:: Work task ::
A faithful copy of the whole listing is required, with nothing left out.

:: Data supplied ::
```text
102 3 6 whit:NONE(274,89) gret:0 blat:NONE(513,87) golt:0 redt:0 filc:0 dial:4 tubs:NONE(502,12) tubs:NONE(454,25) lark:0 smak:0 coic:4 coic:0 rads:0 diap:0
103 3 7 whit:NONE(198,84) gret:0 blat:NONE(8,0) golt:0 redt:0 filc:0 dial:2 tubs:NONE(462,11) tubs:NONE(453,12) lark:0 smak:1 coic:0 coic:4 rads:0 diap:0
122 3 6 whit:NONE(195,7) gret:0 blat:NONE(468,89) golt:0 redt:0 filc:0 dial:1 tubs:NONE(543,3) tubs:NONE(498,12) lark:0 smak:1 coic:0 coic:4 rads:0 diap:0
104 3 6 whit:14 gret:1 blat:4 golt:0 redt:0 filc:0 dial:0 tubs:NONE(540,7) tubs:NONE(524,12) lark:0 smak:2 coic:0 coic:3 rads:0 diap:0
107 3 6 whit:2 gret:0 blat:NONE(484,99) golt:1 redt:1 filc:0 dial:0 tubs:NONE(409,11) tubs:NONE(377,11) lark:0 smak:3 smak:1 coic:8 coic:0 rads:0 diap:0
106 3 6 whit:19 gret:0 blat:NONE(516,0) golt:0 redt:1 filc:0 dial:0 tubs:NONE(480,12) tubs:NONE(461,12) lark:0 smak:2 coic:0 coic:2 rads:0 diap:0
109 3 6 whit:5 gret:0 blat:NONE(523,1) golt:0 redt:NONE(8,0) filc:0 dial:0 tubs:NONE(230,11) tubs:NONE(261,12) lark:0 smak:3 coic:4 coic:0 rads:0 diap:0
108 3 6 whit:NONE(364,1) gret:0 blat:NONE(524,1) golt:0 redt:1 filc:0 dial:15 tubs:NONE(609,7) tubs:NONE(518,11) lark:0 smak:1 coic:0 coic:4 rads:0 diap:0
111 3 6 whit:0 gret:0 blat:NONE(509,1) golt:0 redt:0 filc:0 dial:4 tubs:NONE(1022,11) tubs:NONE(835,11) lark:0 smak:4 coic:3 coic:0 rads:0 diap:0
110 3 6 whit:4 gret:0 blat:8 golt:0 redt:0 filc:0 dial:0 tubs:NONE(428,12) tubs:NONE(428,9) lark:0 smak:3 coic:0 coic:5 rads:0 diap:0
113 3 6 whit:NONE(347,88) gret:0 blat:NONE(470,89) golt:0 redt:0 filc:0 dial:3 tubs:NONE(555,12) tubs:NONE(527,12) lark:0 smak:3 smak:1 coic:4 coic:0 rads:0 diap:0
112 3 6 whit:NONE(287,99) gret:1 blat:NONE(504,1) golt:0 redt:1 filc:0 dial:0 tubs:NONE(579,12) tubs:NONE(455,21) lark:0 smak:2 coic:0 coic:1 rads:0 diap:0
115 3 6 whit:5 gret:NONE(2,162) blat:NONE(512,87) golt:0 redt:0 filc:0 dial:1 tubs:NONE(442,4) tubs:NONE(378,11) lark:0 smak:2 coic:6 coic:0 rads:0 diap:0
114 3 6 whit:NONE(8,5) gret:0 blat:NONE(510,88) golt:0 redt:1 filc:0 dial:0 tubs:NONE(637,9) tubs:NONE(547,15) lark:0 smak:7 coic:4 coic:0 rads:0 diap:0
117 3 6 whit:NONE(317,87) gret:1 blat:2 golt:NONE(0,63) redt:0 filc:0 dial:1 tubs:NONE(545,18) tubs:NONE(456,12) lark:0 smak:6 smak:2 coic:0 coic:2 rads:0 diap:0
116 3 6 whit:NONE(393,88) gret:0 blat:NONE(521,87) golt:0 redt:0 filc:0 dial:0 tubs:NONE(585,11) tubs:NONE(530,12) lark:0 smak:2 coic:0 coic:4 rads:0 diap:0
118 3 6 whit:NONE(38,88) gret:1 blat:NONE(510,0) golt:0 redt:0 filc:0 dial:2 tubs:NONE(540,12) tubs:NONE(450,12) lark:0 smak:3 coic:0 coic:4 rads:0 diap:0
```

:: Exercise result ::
```text
102 3 6 whit:NONE(274,89) gret:0 blat:NONE(513,87) golt:0 redt:0 filc:0 dial:4 tubs:NONE(502,12) tubs:NONE(454,25) lark:0 smak:0 coic:4 coic:0 rads:0 diap:0
103 3 7 whit:NONE(198,84) gret:0 blat:NONE(8,0) golt:0 redt:0 filc:0 dial:2 tubs:NONE(462,11) tubs:NONE(453,12) lark:0 smak:1 coic:0 coic:4 rads:0 diap:0
122 3 6 whit:NONE(195,7) gret:0 blat:NONE(468,89) golt:0 redt:0 filc:0 dial:1 tubs:NONE(543,3) tubs:NONE(498,12) lark:0 smak:1 coic:0 coic:4 rads:0 diap:0
104 3 6 whit:14 gret:1 blat:4 golt:0 redt:0 filc:0 dial:0 tubs:NONE(540,7) tubs:NONE(524,12) lark:0 smak:2 coic:0 coic:3 rads:0 diap:0
107 3 6 whit:2 gret:0 blat:NONE(484,99) golt:1 redt:1 filc:0 dial:0 tubs:NONE(409,11) tubs:NONE(377,11) lark:0 smak:3 smak:1 coic:8 coic:0 rads:0 diap:0
106 3 6 whit:19 gret:0 blat:NONE(516,0) golt:0 redt:1 filc:0 dial:0 tubs:NONE(480,12) tubs:NONE(461,12) lark:0 smak:2 coic:0 coic:2 rads:0 diap:0
109 3 6 whit:5 gret:0 blat:NONE(523,1) golt:0 redt:NONE(8,0) filc:0 dial:0 tubs:NONE(230,11) tubs:NONE(261,12) lark:0 smak:3 coic:4 coic:0 rads:0 diap:0
108 3 6 whit:NONE(364,1) gret:0 blat:NONE(524,1) golt:0 redt:1 filc:0 dial:15 tubs:NONE(609,7) tubs:NONE(518,11) lark:0 smak:1 coic:0 coic:4 rads:0 diap:0
111 3 6 whit:0 gret:0 blat:NONE(509,1) golt:0 redt:0 filc:0 dial:4 tubs:NONE(1022,11) tubs:NONE(835,11) lark:0 smak:4 coic:3 coic:0 rads:0 diap:0
110 3 6 whit:4 gret:0 blat:8 golt:0 redt:0 filc:0 dial:0 tubs:NONE(428,12) tubs:NONE(428,9) lark:0 smak:3 coic:0 coic:5 rads:0 diap:0
113 3 6 whit:NONE(347,88) gret:0 blat:NONE(470,89) golt:0 redt:0 filc:0 dial:3 tubs:NONE(555,12) tubs:NONE(527,12) lark:0 smak:3 smak:1 coic:4 coic:0 rads:0 diap:0
112 3 6 whit:NONE(287,99) gret:1 blat:NONE(504,1) golt:0 redt:1 filc:0 dial:0 tubs:NONE(579,12) tubs:NONE(455,21) lark:0 smak:2 coic:0 coic:1 rads:0 diap:0
115 3 6 whit:5 gret:NONE(2,162) blat:NONE(512,87) golt:0 redt:0 filc:0 dial:1 tubs:NONE(442,4) tubs:NONE(378,11) lark:0 smak:2 coic:6 coic:0 rads:0 diap:0
114 3 6 whit:NONE(8,5) gret:0 blat:NONE(510,88) golt:0 redt:1 filc:0 dial:0 tubs:NONE(637,9) tubs:NONE(547,15) lark:0 smak:7 coic:4 coic:0 rads:0 diap:0
117 3 6 whit:NONE(317,87) gret:1 blat:2 golt:NONE(0,63) redt:0 filc:0 dial:1 tubs:NONE(545,18) tubs:NONE(456,12) lark:0 smak:6 smak:2 coic:0 coic:2 rads:0 diap:0
116 3 6 whit:NONE(393,88) gret:0 blat:NONE(521,87) golt:0 redt:0 filc:0 dial:0 tubs:NONE(585,11) tubs:NONE(530,12) lark:0 smak:2 coic:0 coic:4 rads:0 diap:0
118 3 6 whit:NONE(38,88) gret:1 blat:NONE(510,0) golt:0 redt:0 filc:0 dial:2 tubs:NONE(540,12) tubs:NONE(450,12) lark:0 smak:3 coic:0 coic:4 rads:0 diap:0
```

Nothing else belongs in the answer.